28.1.11

La première de ces représentations faussées est la méconnaissance de la force de l’Internet. Dans nos vieilles démocraties et surtout dans les dictatures, les médias classiques sont plus visibles mais de moins en moins crédibles. Notre monde est passé, en une décennie, d’un univers dominé par des entreprises médiatiques de grande taille à un éclatement de la circulation de l’information, une implosion entropique, au bénéfice de la multiplicité des sites Internet, des blogs. Ce phénomène ressemble, à l’échelle planétaire, à l’explosion des radios libres en France au début des années 80, qui a rompu le monopole des grandes radios de l’époque.
On est passé d’une logique de tuyaux à une logique de réseaux, à un univers totalement éclaté, qui a permis, en Tunisie, de contourner la censure, de faire circuler l’information et de partager une analyse collective de la situation par la société civile tunisienne. Il n’y a donc plus quelques leaders charismatiques, mais une multiplicité de points de vue, de blogueurs, de journalistes auto-proclamés. Cette communauté a construit, devant l’obstacle que représentait Ben Ali et ses sbires, une stratégie de combat commune, partagée et réactive. Elle était totalement inconnue de nos experts et journalistes français.

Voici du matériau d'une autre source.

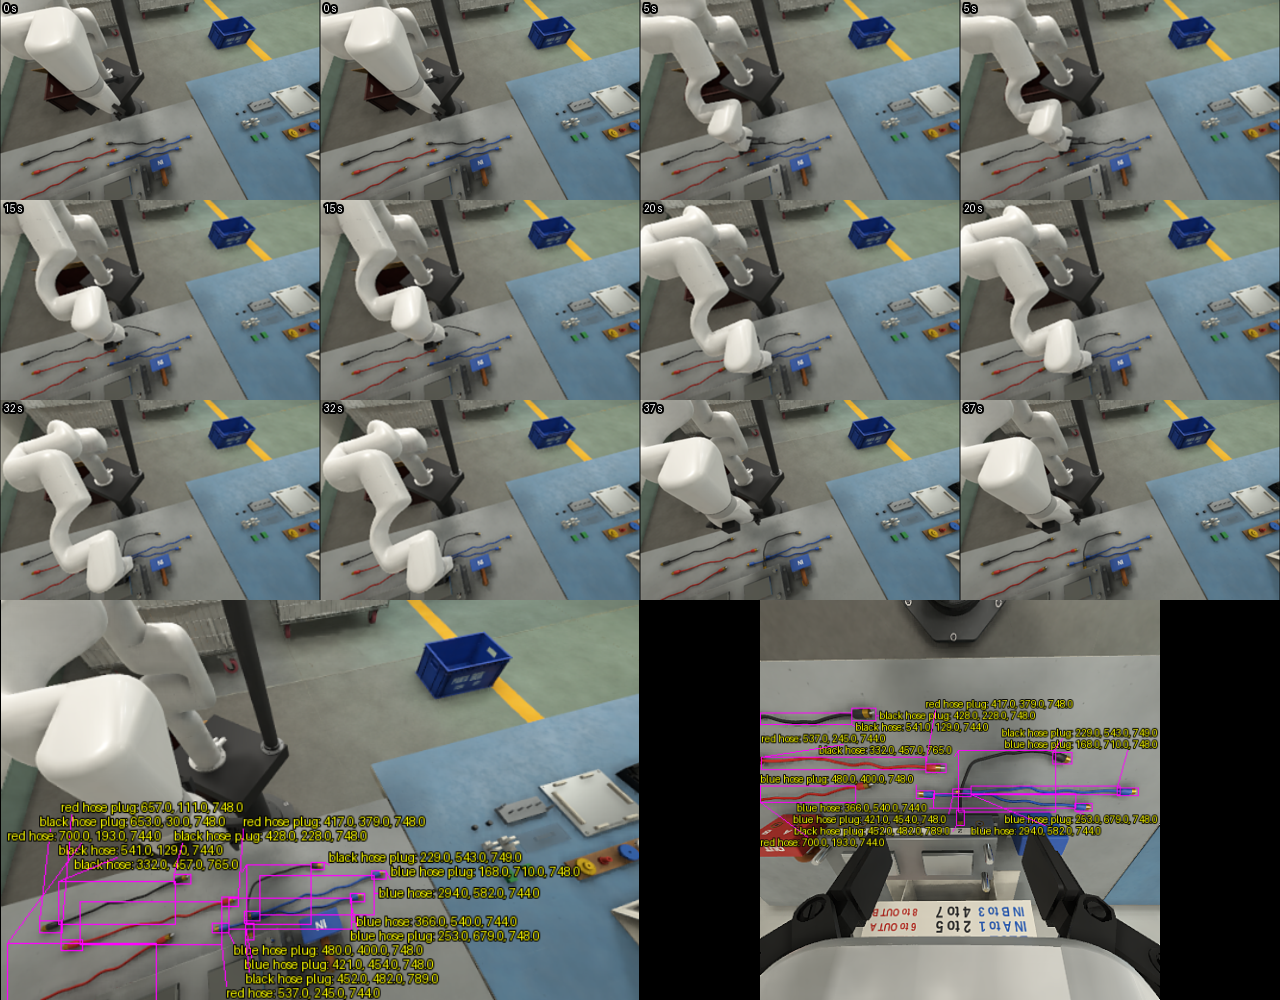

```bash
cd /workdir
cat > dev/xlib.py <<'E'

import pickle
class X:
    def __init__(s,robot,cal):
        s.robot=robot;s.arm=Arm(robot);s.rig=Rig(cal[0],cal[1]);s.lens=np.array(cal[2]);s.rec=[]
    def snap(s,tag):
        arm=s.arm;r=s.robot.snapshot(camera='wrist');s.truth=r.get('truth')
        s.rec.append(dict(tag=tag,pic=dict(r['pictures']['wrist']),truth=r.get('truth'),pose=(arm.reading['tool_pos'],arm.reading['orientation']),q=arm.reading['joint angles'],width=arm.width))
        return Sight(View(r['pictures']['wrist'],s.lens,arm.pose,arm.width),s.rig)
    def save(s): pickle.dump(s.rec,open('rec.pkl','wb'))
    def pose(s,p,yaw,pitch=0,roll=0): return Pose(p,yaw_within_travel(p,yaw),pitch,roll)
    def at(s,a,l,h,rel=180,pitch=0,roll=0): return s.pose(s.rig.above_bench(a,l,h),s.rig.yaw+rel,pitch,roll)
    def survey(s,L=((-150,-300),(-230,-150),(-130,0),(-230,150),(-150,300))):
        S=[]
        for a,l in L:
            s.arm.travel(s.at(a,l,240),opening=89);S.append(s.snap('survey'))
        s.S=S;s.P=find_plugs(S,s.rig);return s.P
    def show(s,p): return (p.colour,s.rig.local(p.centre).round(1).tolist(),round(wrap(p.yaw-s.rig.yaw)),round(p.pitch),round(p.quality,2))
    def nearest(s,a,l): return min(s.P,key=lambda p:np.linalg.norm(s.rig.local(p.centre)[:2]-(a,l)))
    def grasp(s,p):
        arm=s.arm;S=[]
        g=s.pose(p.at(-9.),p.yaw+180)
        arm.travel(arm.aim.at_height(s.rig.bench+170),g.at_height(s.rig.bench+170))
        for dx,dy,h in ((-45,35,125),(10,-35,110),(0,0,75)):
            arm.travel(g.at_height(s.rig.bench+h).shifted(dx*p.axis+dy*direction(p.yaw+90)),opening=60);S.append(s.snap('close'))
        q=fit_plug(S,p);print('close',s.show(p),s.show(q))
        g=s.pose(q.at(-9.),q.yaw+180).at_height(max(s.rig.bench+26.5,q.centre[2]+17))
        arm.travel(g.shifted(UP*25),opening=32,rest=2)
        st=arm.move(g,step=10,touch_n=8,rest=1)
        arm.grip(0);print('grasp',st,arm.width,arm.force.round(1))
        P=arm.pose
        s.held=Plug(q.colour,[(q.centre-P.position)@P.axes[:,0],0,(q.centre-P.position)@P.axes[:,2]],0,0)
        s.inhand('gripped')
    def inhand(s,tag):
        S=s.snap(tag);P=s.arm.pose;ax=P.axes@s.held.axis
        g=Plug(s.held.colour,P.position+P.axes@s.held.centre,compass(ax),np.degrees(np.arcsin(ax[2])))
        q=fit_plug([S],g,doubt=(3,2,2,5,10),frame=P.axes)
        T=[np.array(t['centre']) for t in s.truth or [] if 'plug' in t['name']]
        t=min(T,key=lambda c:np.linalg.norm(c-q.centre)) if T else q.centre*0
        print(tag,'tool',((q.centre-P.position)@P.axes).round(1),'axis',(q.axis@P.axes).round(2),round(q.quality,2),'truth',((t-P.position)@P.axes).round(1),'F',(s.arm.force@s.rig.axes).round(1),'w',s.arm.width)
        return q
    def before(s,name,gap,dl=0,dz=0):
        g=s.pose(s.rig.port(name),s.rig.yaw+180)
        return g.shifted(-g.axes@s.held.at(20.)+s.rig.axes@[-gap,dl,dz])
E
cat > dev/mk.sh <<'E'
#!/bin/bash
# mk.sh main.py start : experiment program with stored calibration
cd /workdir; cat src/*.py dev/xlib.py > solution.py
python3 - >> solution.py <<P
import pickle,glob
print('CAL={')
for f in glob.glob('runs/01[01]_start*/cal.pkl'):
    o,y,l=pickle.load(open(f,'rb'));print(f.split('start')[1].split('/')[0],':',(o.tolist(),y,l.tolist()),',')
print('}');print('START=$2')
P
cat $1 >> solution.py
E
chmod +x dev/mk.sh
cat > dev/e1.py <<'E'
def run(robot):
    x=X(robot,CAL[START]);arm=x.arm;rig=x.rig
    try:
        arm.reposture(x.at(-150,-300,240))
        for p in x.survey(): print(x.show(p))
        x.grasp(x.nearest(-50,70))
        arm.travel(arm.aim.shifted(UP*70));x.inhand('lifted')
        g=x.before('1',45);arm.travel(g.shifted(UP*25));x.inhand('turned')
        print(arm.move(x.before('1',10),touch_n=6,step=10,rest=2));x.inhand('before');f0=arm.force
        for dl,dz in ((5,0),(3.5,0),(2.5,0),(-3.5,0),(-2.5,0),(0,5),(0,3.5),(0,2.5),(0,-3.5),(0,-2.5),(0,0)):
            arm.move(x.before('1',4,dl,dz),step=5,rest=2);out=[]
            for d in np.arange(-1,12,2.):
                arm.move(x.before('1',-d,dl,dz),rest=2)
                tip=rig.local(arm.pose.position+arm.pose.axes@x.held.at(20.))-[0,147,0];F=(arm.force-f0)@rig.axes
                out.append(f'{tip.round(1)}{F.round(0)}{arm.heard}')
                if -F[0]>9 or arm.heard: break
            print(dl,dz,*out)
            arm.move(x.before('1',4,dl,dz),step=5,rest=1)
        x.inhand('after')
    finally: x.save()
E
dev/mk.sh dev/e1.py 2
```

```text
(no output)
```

En effet, l’univers médiatique permet à une minorité, en se cooptant mutuellement, grâce à des codes sociaux partagés, de rester « entre soi ». Cette minorité ignore le bouillonnement de l’Internet et n’a donc pas toujours conscience de la révolution en cours. Le village planétaire de Marshall McLuhan ne concerne plus uniquement les élites, il s’est élargi à toutes les populations lettrées, assez armées à la fois intellectuellement et du point de vue informatique pour participer au village global, en Tunisie, comme partout dans le monde.